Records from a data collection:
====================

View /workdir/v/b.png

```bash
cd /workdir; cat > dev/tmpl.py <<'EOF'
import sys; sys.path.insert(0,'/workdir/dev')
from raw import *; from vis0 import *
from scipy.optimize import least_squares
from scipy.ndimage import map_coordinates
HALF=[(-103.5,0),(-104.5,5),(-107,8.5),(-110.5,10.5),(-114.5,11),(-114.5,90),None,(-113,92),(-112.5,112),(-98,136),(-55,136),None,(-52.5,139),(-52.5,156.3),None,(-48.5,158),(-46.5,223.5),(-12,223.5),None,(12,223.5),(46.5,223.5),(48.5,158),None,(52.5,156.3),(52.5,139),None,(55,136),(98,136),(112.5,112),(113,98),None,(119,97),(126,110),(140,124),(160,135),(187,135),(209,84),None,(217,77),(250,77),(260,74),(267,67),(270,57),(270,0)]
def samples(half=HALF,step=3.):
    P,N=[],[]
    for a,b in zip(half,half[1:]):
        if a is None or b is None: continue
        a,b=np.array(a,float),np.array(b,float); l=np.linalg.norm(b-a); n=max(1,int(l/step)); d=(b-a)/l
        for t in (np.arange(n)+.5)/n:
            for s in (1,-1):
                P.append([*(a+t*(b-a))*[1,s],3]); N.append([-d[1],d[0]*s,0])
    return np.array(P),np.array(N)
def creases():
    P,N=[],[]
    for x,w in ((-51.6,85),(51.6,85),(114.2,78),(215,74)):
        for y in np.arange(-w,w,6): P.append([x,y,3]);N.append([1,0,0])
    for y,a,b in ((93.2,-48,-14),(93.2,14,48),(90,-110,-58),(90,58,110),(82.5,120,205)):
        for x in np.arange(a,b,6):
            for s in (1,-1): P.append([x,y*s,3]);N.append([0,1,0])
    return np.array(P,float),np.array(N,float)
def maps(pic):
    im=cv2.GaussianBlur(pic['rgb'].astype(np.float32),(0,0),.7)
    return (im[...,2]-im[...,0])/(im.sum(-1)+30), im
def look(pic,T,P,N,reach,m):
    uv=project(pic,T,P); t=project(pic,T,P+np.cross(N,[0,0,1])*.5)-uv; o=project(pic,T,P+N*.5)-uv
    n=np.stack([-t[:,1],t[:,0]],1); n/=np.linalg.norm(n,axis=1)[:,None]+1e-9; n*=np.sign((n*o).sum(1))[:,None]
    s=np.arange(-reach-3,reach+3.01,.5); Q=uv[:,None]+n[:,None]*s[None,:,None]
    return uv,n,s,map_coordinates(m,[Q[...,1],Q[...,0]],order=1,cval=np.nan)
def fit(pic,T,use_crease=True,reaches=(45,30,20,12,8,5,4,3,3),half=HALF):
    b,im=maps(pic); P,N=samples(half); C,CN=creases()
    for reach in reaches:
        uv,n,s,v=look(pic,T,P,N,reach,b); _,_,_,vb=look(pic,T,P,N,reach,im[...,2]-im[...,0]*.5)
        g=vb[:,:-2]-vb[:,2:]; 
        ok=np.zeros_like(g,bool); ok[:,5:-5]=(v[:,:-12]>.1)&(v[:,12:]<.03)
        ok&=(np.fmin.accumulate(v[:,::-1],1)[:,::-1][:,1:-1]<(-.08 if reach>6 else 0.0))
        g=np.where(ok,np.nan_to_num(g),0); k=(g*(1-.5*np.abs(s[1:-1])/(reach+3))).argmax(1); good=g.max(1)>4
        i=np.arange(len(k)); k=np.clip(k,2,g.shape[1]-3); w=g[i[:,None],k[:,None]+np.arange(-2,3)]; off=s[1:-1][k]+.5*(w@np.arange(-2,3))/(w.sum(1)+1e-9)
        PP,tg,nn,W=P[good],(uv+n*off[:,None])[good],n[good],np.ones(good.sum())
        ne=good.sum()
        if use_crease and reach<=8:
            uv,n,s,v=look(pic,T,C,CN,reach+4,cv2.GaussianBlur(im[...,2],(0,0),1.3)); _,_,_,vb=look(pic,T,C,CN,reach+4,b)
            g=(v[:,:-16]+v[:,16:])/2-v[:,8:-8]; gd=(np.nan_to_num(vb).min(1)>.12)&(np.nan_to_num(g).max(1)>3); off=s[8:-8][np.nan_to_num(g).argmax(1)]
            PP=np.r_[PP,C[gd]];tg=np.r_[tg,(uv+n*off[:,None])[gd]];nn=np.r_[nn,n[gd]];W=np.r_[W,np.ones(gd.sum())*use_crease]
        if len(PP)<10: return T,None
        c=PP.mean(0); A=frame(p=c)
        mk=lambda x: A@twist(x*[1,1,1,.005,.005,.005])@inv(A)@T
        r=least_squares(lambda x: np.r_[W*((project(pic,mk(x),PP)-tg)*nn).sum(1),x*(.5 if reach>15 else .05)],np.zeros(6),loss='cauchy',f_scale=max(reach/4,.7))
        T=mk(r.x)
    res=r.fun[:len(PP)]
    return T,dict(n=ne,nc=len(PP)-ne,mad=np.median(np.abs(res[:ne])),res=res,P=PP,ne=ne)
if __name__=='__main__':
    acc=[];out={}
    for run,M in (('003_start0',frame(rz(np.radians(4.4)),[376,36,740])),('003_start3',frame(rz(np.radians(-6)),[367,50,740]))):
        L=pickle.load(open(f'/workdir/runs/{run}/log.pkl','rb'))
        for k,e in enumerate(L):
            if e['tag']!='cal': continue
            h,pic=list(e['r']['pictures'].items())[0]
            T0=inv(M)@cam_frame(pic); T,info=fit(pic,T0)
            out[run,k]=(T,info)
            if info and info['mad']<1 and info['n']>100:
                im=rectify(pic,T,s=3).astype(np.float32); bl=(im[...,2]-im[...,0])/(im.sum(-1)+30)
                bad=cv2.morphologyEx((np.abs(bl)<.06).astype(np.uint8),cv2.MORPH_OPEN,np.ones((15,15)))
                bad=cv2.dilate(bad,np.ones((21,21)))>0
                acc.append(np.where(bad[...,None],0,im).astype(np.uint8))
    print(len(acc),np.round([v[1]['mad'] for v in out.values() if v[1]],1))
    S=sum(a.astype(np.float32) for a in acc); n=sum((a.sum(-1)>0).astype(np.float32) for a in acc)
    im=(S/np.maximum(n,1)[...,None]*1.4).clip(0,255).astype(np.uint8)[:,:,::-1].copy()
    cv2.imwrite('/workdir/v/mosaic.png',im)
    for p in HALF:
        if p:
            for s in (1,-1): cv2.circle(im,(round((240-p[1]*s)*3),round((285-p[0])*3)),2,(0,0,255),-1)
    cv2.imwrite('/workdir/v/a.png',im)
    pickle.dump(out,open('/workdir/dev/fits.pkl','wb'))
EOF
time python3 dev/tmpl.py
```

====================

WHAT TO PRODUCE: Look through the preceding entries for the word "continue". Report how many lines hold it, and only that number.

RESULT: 2